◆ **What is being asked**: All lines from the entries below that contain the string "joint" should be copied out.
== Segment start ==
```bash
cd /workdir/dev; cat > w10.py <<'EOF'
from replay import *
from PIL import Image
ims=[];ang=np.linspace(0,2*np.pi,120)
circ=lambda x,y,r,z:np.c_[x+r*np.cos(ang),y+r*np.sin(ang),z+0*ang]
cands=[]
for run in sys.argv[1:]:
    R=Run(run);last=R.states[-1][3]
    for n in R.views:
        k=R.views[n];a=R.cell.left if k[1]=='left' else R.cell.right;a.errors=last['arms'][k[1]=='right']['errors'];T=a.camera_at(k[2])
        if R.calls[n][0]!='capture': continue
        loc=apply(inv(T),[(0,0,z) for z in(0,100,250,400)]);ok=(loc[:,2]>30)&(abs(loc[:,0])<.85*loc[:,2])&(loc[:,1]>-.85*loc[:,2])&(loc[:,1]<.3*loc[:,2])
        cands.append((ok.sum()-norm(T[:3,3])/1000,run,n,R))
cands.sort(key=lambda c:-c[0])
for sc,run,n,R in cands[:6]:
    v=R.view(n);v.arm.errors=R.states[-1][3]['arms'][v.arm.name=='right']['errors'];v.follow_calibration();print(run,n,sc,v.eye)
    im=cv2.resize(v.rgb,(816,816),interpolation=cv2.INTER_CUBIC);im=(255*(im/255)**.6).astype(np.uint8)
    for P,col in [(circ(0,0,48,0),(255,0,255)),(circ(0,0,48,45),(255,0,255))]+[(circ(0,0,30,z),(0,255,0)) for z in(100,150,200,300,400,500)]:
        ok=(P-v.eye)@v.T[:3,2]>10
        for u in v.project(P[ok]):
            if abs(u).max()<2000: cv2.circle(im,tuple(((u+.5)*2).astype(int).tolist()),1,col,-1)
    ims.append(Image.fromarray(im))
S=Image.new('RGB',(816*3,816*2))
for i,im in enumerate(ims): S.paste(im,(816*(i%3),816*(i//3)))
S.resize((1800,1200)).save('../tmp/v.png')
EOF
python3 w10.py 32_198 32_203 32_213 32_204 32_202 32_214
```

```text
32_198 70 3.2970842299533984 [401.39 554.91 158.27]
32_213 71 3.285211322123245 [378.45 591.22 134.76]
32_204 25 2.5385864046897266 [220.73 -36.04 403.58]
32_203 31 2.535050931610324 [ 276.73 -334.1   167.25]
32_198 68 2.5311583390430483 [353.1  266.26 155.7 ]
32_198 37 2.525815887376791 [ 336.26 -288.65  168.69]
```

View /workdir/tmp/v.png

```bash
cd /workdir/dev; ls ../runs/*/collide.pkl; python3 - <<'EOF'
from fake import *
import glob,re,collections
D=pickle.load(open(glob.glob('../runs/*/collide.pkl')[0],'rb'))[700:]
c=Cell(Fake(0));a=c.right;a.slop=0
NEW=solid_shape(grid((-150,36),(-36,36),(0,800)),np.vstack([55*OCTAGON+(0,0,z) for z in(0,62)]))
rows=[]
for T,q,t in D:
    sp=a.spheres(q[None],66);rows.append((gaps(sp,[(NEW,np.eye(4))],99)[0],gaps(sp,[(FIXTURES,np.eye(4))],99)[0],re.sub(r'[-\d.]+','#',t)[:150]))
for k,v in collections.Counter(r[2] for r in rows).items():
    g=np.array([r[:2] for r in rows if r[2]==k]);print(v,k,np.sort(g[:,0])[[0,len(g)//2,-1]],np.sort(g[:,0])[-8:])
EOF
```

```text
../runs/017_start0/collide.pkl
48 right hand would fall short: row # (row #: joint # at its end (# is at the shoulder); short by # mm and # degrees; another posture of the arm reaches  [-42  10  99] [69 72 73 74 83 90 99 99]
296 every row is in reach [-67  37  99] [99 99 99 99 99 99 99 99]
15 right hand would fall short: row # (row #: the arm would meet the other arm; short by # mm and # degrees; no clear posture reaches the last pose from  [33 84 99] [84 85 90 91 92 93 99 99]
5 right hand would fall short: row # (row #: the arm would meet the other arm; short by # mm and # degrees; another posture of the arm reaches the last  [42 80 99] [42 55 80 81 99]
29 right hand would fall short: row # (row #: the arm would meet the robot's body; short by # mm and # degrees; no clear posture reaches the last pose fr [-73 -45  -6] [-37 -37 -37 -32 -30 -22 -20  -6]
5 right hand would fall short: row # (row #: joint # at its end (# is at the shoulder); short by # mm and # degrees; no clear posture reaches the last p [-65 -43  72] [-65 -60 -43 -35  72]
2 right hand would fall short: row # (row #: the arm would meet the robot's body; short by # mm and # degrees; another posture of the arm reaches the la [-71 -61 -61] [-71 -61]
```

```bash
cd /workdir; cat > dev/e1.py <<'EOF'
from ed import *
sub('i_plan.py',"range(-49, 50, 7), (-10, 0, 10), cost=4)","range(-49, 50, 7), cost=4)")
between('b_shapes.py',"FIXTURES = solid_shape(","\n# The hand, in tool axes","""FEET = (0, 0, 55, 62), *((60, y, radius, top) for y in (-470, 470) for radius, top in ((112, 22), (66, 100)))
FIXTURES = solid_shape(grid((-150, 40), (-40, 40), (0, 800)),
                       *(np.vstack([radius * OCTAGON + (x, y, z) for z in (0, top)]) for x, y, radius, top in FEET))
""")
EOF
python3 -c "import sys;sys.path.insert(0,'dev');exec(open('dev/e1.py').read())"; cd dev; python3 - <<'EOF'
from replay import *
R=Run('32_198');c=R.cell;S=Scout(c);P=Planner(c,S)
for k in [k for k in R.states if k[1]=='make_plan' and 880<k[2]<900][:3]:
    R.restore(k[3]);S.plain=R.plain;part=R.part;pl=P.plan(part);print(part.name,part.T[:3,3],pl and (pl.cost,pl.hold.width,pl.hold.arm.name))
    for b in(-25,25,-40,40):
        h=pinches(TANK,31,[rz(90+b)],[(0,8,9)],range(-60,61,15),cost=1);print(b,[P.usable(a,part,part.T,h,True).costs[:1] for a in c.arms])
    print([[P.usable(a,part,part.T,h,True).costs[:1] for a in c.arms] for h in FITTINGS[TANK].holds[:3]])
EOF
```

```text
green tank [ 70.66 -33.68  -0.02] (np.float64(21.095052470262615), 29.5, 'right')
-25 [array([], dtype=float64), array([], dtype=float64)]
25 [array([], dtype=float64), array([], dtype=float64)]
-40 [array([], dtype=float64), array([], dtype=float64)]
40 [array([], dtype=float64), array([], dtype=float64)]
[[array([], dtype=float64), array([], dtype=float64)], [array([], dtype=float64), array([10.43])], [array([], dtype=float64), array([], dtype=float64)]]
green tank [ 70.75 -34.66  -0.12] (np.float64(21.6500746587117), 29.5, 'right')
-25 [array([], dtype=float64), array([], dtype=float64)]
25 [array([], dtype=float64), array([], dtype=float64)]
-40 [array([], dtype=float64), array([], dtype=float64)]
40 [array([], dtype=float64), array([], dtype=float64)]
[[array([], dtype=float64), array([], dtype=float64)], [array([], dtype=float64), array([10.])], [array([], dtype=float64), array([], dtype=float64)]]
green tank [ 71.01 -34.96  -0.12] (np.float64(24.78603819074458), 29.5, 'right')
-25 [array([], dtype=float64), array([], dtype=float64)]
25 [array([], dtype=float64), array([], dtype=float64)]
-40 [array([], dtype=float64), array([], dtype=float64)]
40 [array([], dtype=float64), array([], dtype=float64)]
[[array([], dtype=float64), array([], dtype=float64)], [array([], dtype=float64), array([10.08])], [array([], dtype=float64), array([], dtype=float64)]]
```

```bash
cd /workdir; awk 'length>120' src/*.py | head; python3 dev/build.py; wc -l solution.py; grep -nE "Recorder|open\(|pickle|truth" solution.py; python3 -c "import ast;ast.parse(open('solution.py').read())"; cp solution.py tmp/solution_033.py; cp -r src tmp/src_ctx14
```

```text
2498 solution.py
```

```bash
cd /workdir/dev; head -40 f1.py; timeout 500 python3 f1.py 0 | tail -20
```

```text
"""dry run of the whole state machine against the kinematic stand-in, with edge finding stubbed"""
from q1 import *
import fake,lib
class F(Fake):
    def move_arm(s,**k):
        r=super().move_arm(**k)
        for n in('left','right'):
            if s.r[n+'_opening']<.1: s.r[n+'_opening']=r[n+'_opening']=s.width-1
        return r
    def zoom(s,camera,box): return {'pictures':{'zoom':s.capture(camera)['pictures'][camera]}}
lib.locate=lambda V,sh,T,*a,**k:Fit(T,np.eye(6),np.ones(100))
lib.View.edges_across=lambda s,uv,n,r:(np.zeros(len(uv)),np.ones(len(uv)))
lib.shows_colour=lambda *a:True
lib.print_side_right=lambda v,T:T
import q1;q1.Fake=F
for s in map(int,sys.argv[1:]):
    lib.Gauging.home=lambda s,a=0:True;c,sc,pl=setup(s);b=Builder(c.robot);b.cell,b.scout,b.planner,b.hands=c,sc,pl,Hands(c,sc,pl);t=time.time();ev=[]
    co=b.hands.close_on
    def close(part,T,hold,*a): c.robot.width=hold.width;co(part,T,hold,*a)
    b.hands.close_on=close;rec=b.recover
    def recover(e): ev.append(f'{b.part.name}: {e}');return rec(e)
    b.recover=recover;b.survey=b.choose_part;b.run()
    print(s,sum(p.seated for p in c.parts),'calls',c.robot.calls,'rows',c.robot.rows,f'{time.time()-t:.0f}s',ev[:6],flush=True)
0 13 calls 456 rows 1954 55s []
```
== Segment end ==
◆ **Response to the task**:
48 right hand would fall short: row # (row #: joint # at its end (# is at the shoulder); short by # mm and # degrees; another posture of the arm reaches  [-42  10  99] [69 72 73 74 83 90 99 99]
5 right hand would fall short: row # (row #: joint # at its end (# is at the shoulder); short by # mm and # degrees; no clear posture reaches the last p [-65 -43  72] [-65 -60 -43 -35  72]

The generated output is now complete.